Напишите мне ещё. Поправляясь, все вспоминаешь старых друзей.
Целую вас обоих. Ваш вечный шафер Е. Шварц».
Евгений Львович более тридцати лет назад был шафером на свадьбе Слонимских.
А. А. Крон прислал свою пьесу «Второе дыхание», и Евгений Львович отвечает ему 31 июля из Комарова:
«Дорогой Александр Александрович! Спасибо за «Второе дыхание». Получил его с некоторым опозданием, так как живу уже в Комарово, а пьеса пришла по городскому адресу. Тем не менее, я успел её прочесть и ещё раз отмечаю, что у меня с нею, с пьесой есть контакт, не то что с моими сценариями у некоторых москвичей драматургов! Как попадете в Ленинград, непременно приезжайте ко мне в Комарово. В результате почти пятимесячного пребывания в постели у меня появилось второе дыхание, и строгий режим снят. Для друзей в особенности. Нижайший поклон Елизавете Алексеевне. Целую Вас.
Ваш Е. Шварц».
Прокомментировать неприятие его киносценариев москвичами не возьмусь. Никаких сведений об этом мне обнаружить не удалось.

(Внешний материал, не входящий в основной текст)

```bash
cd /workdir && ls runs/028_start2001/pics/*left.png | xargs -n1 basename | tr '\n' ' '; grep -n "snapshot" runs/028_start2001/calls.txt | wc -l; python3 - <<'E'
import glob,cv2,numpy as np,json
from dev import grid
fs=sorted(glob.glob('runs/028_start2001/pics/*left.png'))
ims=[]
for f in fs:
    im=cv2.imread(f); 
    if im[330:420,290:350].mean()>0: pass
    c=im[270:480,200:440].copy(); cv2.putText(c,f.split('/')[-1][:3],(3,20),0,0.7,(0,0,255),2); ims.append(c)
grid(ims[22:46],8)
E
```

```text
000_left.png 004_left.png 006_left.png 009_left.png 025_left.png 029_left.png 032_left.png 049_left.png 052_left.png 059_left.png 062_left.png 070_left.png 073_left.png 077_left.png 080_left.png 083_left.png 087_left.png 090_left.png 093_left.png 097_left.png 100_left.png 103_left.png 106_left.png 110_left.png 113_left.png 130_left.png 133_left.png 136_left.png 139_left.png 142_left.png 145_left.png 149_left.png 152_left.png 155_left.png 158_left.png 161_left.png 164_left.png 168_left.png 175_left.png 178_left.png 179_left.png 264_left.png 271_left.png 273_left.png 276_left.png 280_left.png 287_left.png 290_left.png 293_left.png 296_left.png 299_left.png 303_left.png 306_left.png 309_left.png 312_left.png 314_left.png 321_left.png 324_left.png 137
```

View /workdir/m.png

Еще из Комарова он успел послать поздравительную телеграмму М. Л. Слонимскому, которому исполнялось шестьдесят лет: «От всей души поздравляю, дорогой Миша, со славным юбилеем. Столько пережито вместе и рядом. Все время вспоминаю журнал Забой в Донбассе, Всесоюзную кочегарку, соляной рудник имени Либнехта. Целую тебя крепко. Работай как работал, все будет отлично = Твой старый друг Евгений Шварц».

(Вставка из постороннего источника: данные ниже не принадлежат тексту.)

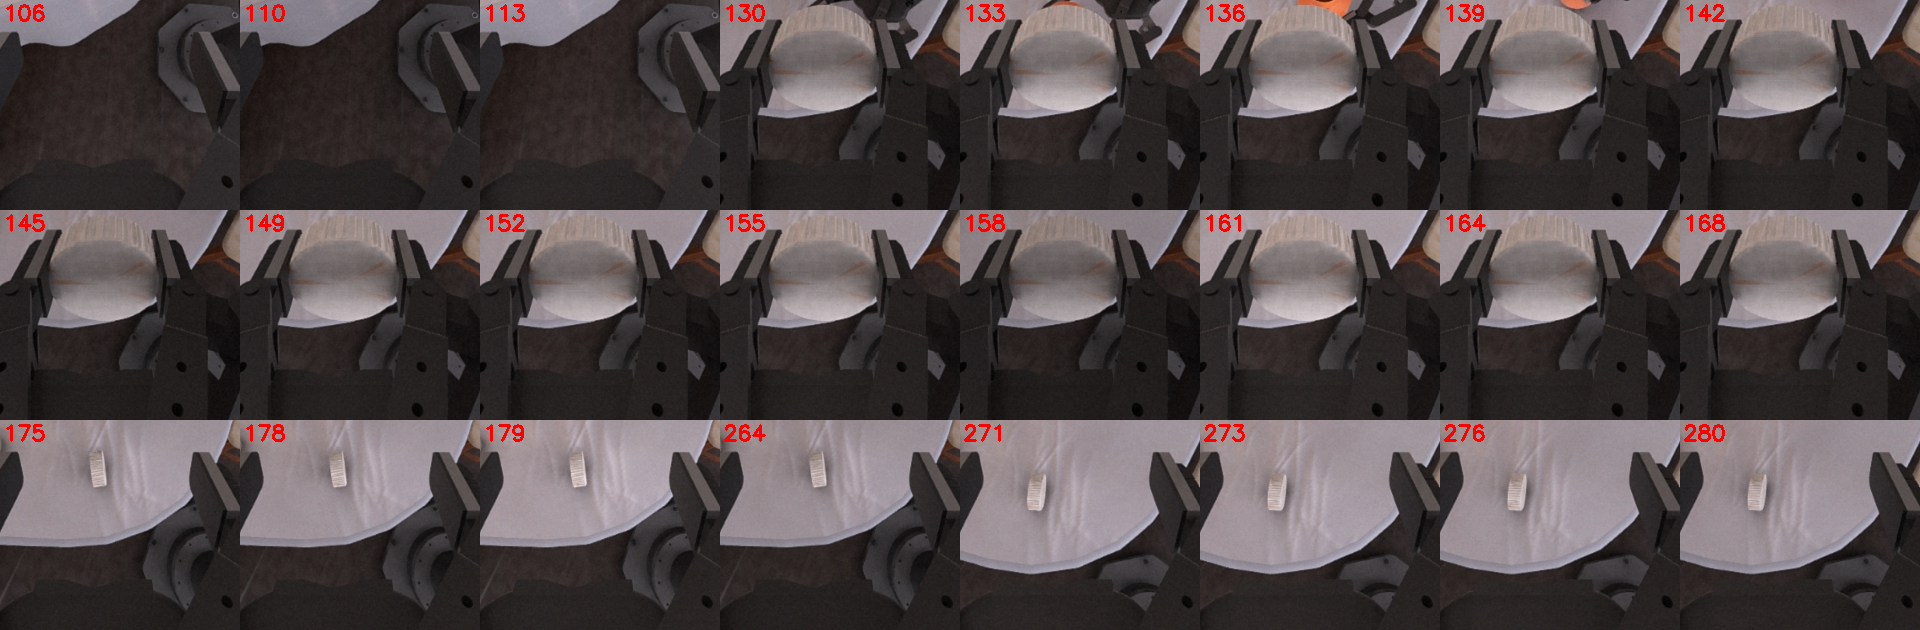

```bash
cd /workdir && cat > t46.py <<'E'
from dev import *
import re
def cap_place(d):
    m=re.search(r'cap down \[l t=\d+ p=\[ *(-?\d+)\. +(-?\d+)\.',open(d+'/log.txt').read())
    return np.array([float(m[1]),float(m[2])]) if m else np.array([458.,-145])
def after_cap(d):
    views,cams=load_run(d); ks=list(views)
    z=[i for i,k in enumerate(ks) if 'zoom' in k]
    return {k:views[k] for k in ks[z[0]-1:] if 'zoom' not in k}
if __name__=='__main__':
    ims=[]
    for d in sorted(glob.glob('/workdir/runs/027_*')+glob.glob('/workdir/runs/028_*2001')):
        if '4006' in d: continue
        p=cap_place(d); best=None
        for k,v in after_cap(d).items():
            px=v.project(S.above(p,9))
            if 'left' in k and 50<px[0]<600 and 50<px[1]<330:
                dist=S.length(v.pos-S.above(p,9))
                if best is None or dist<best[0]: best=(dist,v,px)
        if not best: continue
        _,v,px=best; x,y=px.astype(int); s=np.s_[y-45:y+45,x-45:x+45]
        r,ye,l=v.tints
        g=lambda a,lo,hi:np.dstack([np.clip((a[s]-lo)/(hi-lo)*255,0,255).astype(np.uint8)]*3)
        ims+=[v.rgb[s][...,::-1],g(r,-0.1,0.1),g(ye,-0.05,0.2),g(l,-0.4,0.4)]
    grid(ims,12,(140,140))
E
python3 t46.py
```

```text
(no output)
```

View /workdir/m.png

Но болезнь снова набросилась на него. 28 августа Шварцы возвращаются в Ленинград.
— С 21-го я заболел настолько, что пришлось прекратить писать, а ведь я даже за время инфаркта, в самые трудные дни продолжал работать. На этот раз не смог… Половину времени там, да что там половину — две трети болел да болел. И если бы на старый лад, а то болел с бредом, с криками (во сне) и с полным безразличием ко всему, главным образом, к себе — наяву. Ко мне никого не пускали, кроме врачей, а мне было все равно. Здесь я себя чувствую как будто лучше, но безразличие сменилось отвращением и раздражением… Сегодня брился и заметил с ужасом, как я постарел за эти дни в Комарове. С ужасом думаю, что придет неимоверной длины день. Катя возится со мной, как может, но даже она — по ту сторону болезни, а я один… Перебирая жизнь, вижу теперь, что всегда бывал счастлив неопределенно. Кроме тех лет, когда встретился с Катюшей. А так — всё ожидание счастья и «бессмысленная радость бытия, не то предчувствие, не то воспоминанье». Я никогда не мог просто брать, мне надо было непременно что-нибудь за это отдать. А жизнь определенна. Ожидания, предчувствия, угадывание смысла иногда представляются мне позорными… Но я мало требовал от людей, никого не предал, не клеветал, даже в самые трудные годы выгораживал, как мог, попавших в беду. Но это значок второй степени — и только. Это не подвиг. И перебирая свою жизнь, ни на чем я не мог успокоиться и порадоваться. Бывали у меня годы (этот принадлежит к ним), когда несчастья преследовали меня. Бывали легкие — и только. Настоящее счастье, со всем безумием и горечью, давалось редко. Один раз, если говорить строго. Я говорю о 29 годе. Но и оно вдруг через столько лет кажется мне иной раз затуманенным: к прошлому возврата нет, будущего не будет, и я словно потерял всё.